U.S. Solicitor Gen. Elizabeth B. Prelogar, who was confirmed last week by the Senate, called the Texas law an “affront” to the Constitution, as well as to the Supreme Court’s role in protecting the rights of Americans.

“Texas’s various procedural objections do not withstand scrutiny once S.B. 8 is recognized for what it is: a brazen nullification of this court’s precedents,” she wrote in a brief filed Friday.

“Texas is responsible for S.B. 8. And it is subject to this suit by the United States and an injunction by the federal courts.”

Prelogar’s argument rests on the idea that federal law is, as the Constitution states, the “supreme law of the land.” Yet throughout its history, the Supreme Court has shielded states from being sued directly. States are said to have “sovereign immunity” unless Congress has acted to waive it.
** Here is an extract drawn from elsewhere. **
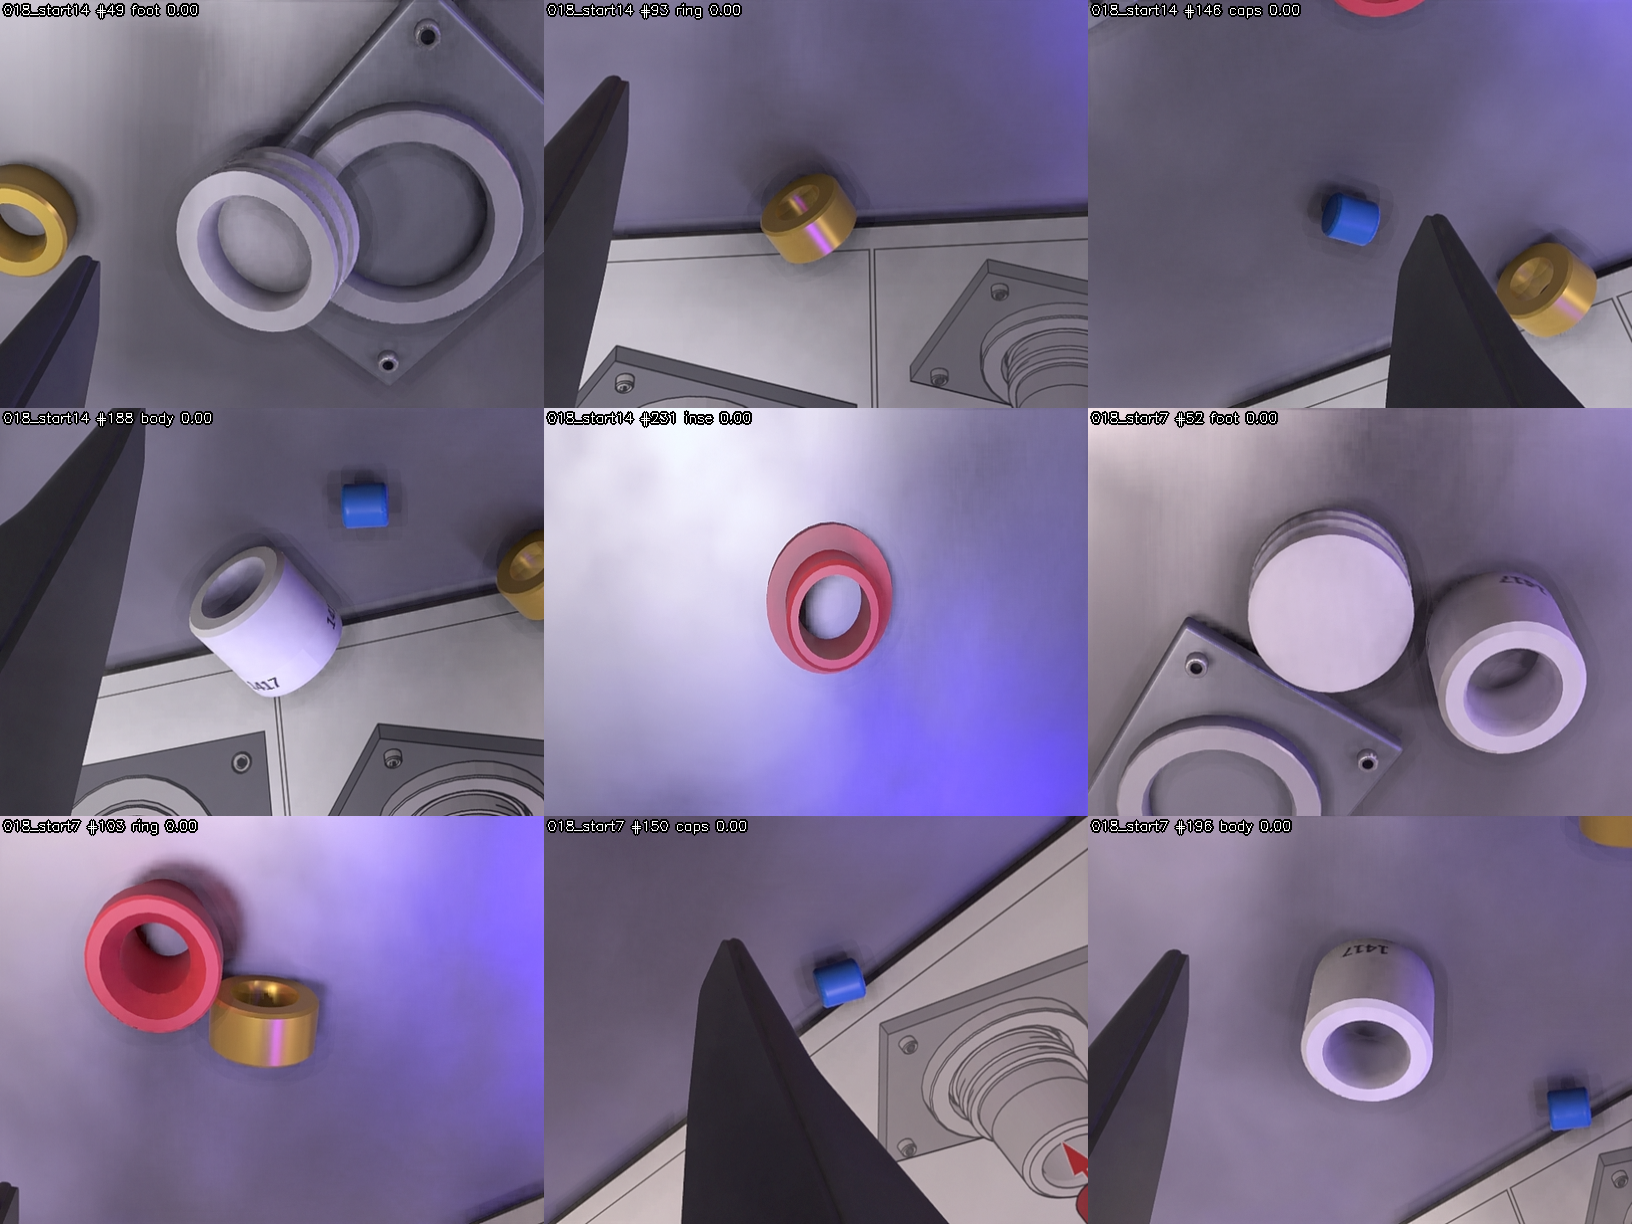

After the Civil War, however, the Reconstruction Congress passed the Civil Rights Act of 1871, which authorized suits in federal court against any person who, acting “under color of” state law, deprives others of their rights protected by the Constitution.

Typically, lawyers rely on this section of the 1871 act to sue state or local officials who are enforcing an unconstitutional law. But in this instance, the abortion rights advocates were not sure who to sue. They could not point to particular state officials or to the unknown private individuals who may sue an abortion doctor. As a fallback, they named state judges who might have to rule on a suit.

But the 5th Circuit Court of Appeals has twice rejected efforts to block the Texas law.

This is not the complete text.